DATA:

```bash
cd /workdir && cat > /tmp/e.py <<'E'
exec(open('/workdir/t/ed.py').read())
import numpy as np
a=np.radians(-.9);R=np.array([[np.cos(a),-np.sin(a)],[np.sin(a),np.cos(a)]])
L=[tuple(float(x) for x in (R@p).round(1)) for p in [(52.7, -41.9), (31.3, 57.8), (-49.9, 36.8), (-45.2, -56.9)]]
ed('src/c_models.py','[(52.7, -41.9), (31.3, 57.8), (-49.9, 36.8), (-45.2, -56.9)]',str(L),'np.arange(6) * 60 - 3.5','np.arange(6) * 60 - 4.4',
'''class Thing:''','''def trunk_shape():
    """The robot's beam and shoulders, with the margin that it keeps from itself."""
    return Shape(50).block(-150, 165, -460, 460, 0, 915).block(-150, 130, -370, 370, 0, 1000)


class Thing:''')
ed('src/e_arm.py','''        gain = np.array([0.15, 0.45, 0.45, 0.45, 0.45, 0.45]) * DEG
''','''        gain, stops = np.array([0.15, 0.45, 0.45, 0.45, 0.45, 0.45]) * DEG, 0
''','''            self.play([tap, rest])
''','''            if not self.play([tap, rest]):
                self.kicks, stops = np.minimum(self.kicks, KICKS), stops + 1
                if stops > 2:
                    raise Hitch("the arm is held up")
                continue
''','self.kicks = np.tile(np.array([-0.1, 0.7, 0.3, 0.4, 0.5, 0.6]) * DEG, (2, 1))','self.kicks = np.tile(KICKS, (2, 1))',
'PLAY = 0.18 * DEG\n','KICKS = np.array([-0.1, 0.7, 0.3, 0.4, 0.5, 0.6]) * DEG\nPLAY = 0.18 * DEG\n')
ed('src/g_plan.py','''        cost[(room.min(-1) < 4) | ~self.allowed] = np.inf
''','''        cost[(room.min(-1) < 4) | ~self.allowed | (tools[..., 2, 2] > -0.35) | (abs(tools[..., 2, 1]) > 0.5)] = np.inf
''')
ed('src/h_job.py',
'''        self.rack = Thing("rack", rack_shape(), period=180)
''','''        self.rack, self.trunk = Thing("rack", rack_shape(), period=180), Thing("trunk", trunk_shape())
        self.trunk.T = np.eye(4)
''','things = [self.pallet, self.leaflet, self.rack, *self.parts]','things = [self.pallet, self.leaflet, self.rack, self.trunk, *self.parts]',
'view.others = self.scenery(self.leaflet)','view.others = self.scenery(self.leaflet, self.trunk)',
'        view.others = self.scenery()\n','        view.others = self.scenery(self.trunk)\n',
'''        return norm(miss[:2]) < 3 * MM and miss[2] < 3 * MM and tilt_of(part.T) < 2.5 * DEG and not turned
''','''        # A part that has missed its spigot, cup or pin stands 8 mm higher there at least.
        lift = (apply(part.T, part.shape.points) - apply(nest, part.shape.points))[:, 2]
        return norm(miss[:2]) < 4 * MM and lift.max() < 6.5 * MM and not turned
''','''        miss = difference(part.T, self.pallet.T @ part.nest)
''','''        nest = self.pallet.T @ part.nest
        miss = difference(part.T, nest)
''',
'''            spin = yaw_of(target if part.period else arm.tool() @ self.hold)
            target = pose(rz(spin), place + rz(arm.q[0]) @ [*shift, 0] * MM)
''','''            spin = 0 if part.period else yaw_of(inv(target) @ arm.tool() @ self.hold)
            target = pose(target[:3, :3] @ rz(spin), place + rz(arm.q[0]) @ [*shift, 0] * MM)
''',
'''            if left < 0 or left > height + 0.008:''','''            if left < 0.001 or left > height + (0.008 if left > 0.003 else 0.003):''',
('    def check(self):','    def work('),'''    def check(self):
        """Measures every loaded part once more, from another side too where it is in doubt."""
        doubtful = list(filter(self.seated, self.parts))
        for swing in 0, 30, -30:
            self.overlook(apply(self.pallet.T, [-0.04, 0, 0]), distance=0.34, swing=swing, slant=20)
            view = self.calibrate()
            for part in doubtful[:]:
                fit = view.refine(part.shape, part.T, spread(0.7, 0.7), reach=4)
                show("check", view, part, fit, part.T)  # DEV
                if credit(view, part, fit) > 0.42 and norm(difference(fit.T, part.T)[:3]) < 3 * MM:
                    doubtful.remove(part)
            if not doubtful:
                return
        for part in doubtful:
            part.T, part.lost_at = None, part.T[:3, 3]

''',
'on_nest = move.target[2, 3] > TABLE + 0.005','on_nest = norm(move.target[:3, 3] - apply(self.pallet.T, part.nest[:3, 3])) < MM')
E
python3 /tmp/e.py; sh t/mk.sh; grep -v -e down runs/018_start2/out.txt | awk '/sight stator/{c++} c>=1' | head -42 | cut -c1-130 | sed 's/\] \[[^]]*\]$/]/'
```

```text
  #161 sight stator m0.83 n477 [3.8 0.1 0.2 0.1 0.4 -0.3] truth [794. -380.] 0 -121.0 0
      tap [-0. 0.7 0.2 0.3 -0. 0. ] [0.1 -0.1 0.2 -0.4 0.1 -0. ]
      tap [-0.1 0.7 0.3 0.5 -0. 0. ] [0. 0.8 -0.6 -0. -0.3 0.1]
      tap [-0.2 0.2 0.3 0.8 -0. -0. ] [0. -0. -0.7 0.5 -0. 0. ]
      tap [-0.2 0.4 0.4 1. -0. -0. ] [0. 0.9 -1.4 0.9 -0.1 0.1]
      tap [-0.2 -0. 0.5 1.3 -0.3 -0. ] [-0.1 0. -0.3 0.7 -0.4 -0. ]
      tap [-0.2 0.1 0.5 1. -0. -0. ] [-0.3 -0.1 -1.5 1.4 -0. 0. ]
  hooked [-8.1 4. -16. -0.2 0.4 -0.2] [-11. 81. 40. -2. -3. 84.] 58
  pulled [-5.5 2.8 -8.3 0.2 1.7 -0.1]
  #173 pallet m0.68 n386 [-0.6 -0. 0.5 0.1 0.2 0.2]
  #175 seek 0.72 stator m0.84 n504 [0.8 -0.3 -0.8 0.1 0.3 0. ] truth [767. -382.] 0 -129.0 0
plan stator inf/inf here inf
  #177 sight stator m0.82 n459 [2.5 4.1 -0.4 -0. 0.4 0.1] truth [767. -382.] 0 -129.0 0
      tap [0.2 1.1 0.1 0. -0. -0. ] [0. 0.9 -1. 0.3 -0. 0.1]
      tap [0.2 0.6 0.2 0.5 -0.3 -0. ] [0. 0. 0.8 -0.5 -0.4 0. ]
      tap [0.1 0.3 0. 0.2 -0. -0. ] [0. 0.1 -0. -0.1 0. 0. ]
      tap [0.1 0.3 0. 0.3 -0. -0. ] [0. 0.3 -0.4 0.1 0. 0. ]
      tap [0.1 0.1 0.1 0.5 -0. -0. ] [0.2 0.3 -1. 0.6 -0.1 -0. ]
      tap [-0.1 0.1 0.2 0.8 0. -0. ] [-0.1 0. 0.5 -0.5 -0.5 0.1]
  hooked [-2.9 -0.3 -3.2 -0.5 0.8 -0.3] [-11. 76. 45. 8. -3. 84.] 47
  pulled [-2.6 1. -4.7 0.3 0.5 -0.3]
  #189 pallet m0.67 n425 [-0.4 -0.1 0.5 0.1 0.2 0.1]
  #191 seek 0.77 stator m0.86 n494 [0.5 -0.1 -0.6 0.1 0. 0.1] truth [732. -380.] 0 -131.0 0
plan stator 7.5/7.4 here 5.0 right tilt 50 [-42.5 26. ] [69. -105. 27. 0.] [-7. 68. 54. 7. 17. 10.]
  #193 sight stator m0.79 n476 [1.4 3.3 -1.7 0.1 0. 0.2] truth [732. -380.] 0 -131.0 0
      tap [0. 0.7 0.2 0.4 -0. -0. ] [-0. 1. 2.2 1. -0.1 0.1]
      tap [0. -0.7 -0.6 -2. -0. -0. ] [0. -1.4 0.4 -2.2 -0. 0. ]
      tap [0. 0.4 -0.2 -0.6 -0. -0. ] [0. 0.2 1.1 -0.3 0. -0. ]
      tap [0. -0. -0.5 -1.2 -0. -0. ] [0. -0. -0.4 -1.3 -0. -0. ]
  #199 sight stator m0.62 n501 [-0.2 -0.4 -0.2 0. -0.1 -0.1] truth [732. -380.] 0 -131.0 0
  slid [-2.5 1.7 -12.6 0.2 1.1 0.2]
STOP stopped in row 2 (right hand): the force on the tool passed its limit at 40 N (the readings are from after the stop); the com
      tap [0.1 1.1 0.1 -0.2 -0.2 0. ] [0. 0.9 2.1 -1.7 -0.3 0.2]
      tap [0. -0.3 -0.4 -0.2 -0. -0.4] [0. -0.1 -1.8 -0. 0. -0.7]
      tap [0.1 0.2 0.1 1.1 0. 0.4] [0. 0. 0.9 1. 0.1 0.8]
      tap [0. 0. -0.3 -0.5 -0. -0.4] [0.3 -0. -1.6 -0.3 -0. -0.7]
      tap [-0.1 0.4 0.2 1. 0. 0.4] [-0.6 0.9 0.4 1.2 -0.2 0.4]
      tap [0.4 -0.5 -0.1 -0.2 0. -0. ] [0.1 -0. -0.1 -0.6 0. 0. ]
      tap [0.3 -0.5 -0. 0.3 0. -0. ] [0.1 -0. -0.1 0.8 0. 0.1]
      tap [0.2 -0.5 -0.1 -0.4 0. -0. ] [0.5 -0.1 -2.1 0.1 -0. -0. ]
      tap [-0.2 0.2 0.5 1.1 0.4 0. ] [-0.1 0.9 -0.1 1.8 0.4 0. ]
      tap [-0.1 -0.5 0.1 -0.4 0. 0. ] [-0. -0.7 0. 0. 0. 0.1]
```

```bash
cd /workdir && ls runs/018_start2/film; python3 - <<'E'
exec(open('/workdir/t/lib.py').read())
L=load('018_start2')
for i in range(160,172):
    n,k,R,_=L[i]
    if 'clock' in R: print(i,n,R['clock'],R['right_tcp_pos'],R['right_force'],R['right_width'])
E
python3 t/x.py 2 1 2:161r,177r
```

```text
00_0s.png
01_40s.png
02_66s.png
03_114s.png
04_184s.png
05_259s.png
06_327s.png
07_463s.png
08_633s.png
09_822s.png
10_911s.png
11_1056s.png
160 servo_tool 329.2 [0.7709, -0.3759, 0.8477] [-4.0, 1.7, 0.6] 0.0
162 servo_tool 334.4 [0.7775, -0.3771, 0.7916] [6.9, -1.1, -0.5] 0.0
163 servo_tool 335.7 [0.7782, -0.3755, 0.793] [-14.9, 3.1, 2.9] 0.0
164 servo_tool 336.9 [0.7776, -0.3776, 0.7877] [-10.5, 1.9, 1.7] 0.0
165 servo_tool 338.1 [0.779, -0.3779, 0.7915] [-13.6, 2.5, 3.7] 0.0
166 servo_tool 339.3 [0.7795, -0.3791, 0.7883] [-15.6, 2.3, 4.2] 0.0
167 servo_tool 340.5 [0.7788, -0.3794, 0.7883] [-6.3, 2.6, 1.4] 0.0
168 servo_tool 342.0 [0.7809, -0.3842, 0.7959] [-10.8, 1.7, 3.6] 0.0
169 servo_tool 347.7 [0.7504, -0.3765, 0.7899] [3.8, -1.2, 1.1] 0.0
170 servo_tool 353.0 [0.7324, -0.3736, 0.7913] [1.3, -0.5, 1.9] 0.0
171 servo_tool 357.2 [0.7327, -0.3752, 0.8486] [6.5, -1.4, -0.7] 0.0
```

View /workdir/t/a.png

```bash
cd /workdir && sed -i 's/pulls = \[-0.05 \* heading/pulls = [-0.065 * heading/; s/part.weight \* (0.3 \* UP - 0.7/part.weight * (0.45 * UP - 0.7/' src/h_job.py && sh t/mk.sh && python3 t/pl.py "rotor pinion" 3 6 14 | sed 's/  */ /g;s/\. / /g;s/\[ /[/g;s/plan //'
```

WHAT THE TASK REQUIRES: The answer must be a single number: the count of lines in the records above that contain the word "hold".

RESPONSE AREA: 2